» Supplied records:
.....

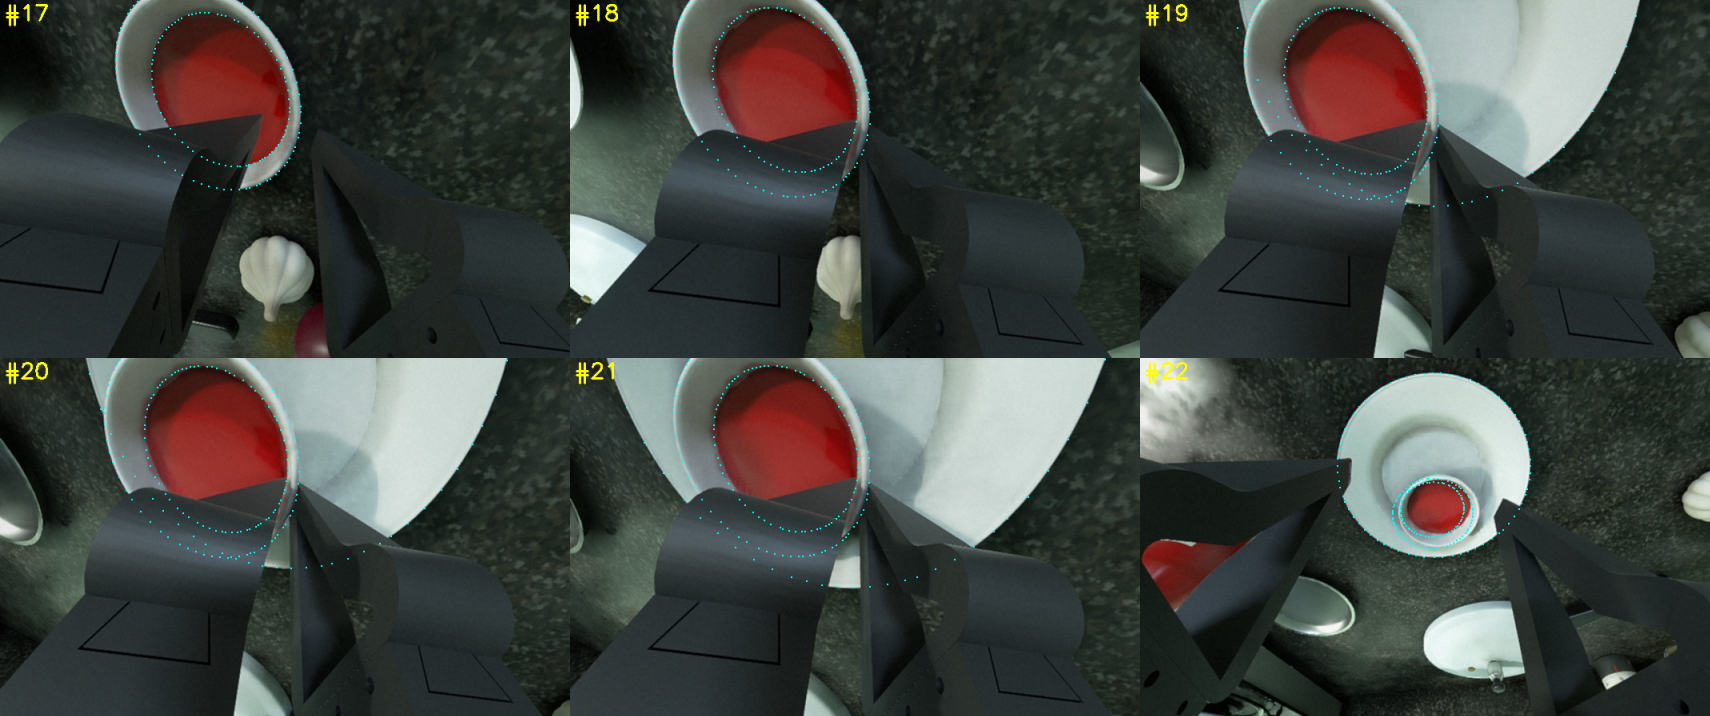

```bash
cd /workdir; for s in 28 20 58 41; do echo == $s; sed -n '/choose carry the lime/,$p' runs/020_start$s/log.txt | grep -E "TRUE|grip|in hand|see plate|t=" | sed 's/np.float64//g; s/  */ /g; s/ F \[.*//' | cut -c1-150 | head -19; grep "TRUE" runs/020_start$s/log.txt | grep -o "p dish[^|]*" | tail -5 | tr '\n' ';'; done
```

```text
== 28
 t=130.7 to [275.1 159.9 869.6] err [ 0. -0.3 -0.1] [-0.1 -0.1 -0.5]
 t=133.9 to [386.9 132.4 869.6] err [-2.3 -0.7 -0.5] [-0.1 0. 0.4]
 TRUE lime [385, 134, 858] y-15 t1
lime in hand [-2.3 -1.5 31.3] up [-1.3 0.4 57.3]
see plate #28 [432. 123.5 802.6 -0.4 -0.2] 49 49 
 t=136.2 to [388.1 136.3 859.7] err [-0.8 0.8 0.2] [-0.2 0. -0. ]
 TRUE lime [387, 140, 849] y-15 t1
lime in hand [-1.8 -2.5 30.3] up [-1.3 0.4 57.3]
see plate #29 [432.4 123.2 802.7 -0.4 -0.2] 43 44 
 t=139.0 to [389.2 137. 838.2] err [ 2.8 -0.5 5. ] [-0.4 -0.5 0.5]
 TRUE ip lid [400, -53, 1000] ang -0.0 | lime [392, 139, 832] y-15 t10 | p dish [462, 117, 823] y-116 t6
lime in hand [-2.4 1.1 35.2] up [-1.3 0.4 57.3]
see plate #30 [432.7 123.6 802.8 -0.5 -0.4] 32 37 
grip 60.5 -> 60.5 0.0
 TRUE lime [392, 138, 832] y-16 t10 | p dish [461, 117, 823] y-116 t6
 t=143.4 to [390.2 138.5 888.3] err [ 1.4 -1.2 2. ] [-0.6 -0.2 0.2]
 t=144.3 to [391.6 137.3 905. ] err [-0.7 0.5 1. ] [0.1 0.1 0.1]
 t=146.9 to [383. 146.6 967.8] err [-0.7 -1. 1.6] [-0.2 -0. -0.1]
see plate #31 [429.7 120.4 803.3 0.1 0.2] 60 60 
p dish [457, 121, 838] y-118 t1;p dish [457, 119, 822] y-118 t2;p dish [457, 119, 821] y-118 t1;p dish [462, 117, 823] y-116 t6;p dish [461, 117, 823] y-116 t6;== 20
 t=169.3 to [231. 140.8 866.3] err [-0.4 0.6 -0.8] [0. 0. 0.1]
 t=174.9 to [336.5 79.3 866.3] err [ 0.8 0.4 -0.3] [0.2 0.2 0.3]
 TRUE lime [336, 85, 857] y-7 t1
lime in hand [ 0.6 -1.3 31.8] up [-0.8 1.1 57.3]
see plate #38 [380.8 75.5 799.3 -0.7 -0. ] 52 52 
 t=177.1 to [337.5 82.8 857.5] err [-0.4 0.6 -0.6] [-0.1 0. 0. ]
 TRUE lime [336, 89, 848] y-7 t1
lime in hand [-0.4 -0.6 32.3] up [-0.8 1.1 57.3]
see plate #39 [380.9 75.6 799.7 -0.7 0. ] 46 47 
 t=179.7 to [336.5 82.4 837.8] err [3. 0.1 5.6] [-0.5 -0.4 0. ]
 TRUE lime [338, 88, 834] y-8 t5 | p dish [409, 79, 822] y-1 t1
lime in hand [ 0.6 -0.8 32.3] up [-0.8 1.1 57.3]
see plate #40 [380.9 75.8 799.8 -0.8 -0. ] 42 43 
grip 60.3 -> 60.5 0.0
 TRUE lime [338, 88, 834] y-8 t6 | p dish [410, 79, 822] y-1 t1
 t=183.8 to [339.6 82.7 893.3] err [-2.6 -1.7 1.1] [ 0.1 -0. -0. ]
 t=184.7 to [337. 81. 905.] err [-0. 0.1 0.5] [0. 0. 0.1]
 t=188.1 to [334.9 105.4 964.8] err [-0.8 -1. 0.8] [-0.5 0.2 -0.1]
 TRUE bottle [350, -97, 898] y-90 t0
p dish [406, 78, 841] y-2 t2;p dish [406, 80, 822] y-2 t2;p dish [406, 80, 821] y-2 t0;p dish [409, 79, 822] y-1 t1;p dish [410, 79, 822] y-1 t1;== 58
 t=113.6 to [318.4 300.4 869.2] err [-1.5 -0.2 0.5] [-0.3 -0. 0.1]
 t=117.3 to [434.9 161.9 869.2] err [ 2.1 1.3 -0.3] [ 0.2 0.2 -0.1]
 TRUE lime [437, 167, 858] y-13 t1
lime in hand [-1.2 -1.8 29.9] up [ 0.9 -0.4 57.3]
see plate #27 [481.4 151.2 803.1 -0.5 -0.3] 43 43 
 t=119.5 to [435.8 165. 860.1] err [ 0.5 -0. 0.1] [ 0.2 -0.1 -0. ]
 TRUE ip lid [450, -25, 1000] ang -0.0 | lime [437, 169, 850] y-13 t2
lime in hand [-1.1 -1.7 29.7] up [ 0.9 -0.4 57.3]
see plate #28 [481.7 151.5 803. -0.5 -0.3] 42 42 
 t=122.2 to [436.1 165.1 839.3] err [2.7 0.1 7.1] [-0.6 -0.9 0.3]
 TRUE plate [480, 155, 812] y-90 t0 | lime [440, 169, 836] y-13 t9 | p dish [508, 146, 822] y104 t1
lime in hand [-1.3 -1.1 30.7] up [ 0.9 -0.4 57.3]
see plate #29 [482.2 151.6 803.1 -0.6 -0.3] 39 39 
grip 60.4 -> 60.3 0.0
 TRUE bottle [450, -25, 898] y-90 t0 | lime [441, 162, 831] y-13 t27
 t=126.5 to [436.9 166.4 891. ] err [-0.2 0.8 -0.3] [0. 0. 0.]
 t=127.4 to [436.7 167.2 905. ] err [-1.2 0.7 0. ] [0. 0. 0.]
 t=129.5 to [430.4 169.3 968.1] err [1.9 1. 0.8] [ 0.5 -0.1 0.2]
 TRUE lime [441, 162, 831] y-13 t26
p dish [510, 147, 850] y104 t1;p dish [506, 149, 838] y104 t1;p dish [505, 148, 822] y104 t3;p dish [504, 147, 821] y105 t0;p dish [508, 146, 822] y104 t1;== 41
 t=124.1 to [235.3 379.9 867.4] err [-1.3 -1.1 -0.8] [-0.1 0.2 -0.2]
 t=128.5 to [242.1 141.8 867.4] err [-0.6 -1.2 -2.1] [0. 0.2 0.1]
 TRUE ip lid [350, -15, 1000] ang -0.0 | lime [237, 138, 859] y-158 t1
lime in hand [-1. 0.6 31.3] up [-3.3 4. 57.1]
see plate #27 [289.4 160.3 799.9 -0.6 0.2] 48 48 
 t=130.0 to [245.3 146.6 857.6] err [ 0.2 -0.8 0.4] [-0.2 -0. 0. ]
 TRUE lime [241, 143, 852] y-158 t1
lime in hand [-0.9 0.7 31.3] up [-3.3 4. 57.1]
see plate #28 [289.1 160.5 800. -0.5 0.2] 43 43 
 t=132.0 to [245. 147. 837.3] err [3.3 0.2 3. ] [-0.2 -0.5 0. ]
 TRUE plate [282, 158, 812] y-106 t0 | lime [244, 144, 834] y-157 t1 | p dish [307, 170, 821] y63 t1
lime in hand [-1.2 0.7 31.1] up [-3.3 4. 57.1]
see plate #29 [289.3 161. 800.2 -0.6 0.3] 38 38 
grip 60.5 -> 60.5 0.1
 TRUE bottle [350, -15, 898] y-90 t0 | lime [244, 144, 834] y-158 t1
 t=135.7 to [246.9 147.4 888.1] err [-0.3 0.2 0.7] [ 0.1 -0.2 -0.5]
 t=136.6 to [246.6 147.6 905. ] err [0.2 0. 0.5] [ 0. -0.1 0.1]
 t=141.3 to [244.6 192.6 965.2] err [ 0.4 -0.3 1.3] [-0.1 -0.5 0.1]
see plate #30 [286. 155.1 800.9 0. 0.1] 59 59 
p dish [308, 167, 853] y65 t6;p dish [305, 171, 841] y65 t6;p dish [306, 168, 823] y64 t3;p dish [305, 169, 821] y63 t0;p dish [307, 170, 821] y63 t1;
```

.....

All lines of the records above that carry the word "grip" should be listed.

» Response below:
cd /workdir; for s in 28 20 58 41; do echo == $s; sed -n '/choose carry the lime/,$p' runs/020_start$s/log.txt | grep -E "TRUE|grip|in hand|see plate|t=" | sed 's/np.float64//g; s/  */ /g; s/ F \[.*//' | cut -c1-150 | head -19; grep "TRUE" runs/020_start$s/log.txt | grep -o "p dish[^|]*" | tail -5 | tr '\n' ';'; done
grip 60.5 -> 60.5 0.0
grip 60.3 -> 60.5 0.0
grip 60.4 -> 60.3 0.0
grip 60.5 -> 60.5 0.1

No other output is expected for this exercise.